San Francisco mulls safe injection sites
According to local news station ABC 7, the city of San Francisco is considering installing safe injection sites, where IV drug users can shoot up under the supervision of medical profesionals who will be provide safe injection supplies and nalaxone for overdoses, if necessary. The sites will most likely be modeled after sites in Europe and Vancouver.

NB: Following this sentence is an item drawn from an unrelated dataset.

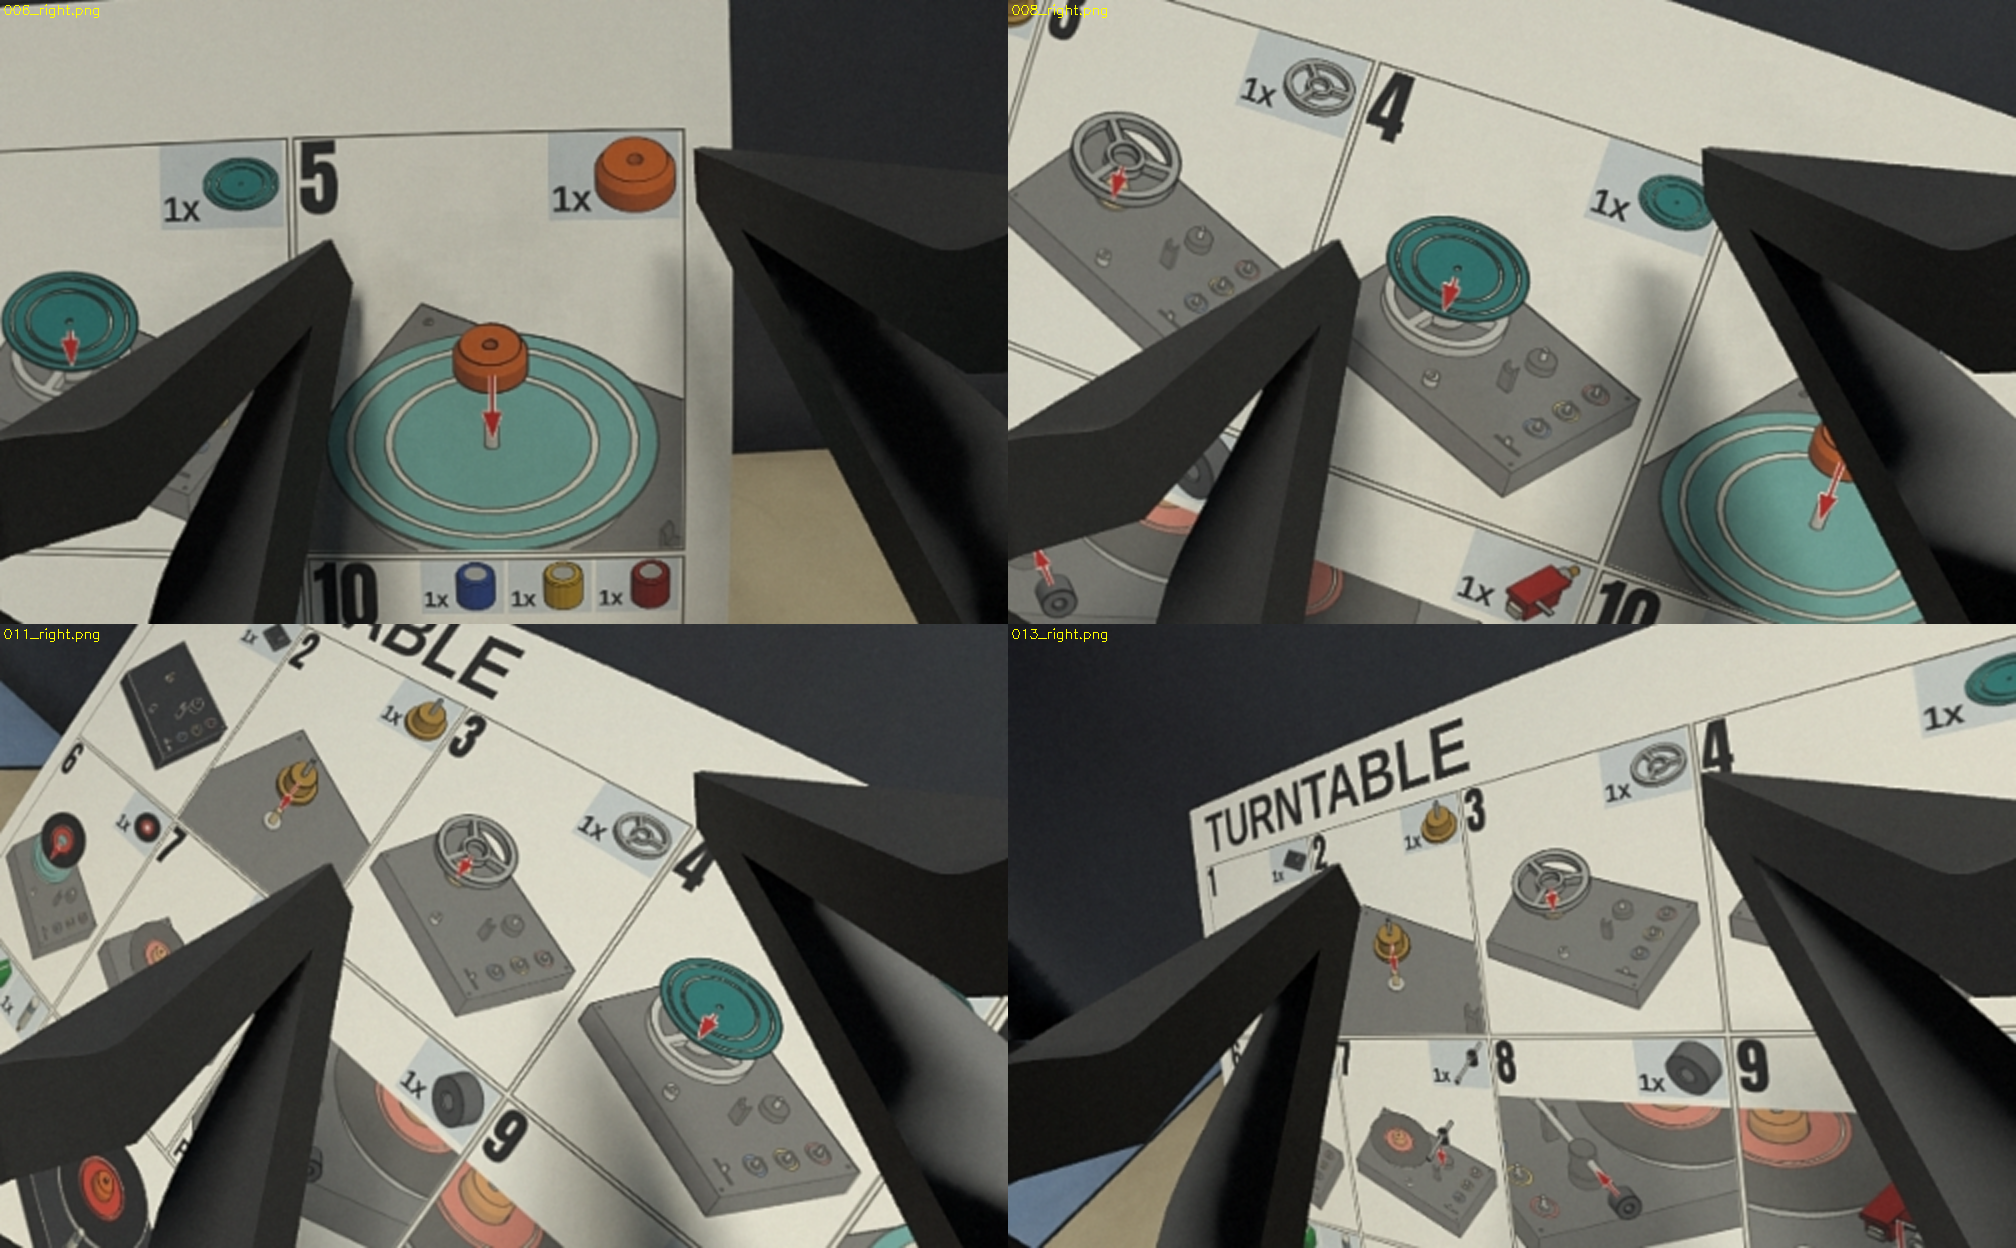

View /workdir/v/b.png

When I saw this on the news, Jared said that the only problem he could foresee would be crime. He said that injection sites would attract drug users, which would attract drug dealers, which would attract crime and "turf wars" among different gangs selling drugs. Conventional wisdom might dictate that crime would go up, but a 2006 study of Vancouver's first safe injection site reveals that crime around the safe injection site remained the same one year after the site opened, compared to one year after the site opened. The study tracked three different kinds of crime: drug trafficking, assults and robberies, and vehicle thefts. The first two categories of crime remained the same. Vehicle thefts actually decreased.
The probable location for a safe injection site is the Tenderloin, the home of seedy residential hotels and crack smokers in the city. Mayor Gavin Newsom has said that he is against the idea of a safe injection site, to say nothing of the legality of such a place. Heroin is classified as a Schedule I narcotic under the Controlled Substances Act, and as such, it's illegal -- even for medical uses (which, according to the government, there are none; that's the definition of a Schedule I narcotic). That would be the first -- and maybe the last -- hurdle, but it's a good idea.